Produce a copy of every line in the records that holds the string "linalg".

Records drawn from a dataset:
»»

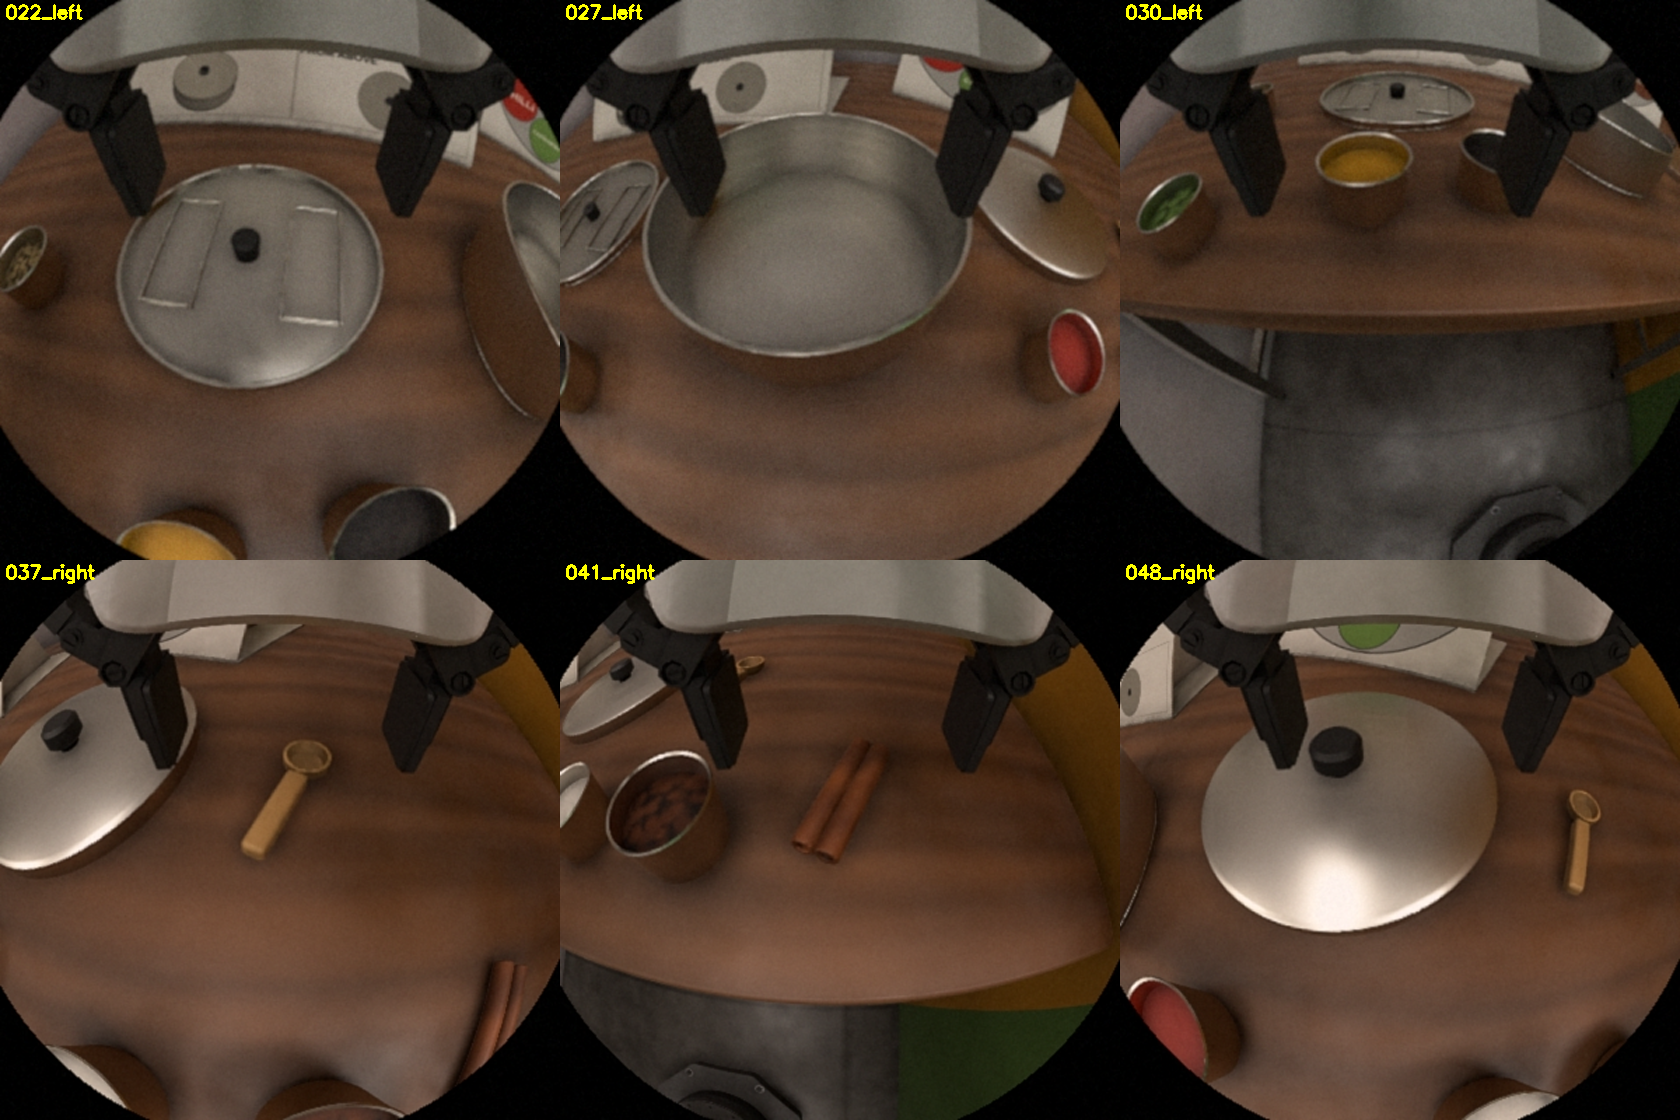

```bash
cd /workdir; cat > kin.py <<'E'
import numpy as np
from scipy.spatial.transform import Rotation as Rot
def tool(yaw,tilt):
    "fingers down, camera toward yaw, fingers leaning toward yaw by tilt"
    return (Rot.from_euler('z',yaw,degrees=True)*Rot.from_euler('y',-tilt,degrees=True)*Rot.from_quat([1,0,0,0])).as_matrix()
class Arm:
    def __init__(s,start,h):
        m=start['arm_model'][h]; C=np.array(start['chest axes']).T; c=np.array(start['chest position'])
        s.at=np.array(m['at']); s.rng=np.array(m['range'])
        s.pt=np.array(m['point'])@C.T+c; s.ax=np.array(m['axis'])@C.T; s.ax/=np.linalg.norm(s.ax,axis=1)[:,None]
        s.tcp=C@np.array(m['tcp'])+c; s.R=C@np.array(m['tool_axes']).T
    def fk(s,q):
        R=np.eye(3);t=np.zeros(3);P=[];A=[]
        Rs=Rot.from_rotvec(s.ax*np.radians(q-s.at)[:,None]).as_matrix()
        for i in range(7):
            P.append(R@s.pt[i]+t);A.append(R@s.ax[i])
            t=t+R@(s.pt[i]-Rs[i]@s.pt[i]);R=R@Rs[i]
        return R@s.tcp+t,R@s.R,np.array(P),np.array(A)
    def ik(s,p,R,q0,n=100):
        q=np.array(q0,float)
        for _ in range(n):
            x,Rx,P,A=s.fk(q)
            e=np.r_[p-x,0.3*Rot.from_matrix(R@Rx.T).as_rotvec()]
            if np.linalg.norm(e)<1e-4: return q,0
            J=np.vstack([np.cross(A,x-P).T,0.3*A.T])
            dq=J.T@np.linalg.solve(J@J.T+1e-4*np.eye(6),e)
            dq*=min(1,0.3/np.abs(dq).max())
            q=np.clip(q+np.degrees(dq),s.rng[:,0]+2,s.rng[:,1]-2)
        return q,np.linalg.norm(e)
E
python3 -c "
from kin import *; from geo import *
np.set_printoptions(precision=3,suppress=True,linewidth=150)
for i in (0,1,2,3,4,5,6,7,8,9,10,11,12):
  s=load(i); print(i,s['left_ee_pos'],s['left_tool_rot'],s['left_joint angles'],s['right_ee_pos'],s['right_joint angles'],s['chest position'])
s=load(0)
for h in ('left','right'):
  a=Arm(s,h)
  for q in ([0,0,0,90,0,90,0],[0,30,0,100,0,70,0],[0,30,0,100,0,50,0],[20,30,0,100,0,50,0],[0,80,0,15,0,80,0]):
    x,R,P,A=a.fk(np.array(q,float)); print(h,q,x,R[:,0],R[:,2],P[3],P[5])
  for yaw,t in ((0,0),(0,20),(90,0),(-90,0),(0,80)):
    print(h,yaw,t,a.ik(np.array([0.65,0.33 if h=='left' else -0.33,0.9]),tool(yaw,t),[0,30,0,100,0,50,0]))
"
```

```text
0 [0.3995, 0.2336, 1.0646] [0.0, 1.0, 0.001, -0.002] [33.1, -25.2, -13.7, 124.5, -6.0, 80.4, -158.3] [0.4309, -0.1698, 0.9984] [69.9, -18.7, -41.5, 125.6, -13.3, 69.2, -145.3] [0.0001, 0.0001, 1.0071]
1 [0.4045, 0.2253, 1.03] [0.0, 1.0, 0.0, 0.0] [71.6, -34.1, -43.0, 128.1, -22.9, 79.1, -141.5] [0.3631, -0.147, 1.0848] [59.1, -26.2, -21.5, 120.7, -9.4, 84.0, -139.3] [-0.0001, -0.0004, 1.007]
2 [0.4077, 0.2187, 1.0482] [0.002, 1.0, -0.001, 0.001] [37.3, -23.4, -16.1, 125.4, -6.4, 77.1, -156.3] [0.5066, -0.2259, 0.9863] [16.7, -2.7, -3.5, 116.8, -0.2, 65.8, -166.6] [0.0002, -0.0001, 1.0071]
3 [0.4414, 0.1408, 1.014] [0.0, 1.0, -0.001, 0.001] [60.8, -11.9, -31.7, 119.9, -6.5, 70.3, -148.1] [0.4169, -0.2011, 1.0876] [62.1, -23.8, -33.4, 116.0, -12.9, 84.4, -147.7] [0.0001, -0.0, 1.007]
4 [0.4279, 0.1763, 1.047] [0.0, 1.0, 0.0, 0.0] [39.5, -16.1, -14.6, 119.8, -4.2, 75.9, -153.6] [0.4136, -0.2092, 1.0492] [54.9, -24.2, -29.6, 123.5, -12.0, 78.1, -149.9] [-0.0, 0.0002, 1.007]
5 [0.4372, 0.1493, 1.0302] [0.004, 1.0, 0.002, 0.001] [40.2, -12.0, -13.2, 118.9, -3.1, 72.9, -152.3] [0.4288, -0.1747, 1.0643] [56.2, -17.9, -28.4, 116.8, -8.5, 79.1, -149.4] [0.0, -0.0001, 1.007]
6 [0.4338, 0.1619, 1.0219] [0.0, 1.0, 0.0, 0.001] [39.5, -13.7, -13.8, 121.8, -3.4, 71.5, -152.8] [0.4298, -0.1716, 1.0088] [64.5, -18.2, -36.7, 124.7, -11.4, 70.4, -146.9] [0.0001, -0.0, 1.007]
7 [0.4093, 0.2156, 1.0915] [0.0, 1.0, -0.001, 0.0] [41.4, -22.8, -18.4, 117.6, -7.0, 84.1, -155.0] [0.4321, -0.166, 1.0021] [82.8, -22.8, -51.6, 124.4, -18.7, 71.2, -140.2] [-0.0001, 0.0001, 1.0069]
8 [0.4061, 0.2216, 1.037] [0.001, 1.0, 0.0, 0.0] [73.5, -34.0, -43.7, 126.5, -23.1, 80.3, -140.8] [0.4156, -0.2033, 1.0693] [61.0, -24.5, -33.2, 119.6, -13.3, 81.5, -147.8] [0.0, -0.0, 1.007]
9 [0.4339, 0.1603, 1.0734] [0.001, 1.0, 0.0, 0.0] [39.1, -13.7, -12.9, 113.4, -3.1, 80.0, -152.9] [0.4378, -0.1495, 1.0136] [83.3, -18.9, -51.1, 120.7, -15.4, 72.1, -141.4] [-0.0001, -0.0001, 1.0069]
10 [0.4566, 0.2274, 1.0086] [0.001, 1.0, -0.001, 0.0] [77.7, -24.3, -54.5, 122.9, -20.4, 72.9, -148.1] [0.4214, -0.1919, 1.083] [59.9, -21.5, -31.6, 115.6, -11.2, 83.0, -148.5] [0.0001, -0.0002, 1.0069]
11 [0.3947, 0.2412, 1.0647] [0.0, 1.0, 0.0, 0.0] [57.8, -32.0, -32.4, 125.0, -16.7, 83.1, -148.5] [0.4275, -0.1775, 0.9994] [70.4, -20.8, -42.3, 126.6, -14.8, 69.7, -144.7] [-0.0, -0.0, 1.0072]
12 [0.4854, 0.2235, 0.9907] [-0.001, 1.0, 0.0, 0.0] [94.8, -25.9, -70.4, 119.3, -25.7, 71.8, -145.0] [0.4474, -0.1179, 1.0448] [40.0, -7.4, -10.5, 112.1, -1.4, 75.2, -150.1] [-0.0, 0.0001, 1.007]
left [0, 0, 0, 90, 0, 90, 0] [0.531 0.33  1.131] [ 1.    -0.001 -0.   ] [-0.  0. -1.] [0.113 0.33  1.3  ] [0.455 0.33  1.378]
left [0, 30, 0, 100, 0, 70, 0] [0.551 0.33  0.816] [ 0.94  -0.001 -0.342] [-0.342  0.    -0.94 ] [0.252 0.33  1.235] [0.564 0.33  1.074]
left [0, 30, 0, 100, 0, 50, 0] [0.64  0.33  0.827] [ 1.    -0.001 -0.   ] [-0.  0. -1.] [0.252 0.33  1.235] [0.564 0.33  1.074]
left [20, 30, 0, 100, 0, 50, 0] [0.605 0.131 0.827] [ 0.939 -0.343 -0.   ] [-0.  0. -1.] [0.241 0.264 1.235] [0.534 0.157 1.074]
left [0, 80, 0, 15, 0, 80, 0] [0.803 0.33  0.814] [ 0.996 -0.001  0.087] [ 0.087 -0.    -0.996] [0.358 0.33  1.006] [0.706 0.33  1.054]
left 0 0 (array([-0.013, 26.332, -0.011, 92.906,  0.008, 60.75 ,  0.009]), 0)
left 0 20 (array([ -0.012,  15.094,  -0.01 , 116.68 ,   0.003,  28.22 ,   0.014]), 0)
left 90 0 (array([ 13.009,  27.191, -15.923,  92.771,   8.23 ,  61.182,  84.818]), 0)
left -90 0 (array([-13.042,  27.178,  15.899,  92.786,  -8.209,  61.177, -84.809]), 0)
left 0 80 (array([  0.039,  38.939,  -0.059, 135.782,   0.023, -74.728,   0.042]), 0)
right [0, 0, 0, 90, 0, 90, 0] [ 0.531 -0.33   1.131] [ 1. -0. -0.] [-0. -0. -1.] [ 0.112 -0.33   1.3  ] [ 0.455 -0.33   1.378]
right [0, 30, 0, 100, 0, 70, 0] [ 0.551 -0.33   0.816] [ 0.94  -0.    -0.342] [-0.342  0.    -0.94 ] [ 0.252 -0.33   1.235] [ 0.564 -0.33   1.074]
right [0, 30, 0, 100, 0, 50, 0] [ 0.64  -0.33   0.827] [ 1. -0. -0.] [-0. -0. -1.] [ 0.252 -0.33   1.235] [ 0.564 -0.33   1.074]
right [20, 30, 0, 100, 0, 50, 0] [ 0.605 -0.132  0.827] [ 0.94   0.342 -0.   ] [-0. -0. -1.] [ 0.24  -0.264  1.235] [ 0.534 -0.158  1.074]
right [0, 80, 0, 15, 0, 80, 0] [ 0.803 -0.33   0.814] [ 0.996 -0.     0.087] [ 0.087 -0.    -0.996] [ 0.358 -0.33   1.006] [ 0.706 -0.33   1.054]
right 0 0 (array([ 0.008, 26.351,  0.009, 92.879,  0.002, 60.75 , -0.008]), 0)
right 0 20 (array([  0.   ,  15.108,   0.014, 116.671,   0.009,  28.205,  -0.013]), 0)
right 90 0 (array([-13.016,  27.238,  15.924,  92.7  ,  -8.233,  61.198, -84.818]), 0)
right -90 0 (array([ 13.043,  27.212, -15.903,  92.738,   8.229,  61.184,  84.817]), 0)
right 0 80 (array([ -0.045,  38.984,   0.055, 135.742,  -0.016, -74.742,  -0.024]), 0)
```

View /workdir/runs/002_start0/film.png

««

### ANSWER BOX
        s.pt=np.array(m['point'])@C.T+c; s.ax=np.array(m['axis'])@C.T; s.ax/=np.linalg.norm(s.ax,axis=1)[:,None]
            if np.linalg.norm(e)<1e-4: return q,0
            dq=J.T@np.linalg.solve(J@J.T+1e-4*np.eye(6),e)
        return q,np.linalg.norm(e)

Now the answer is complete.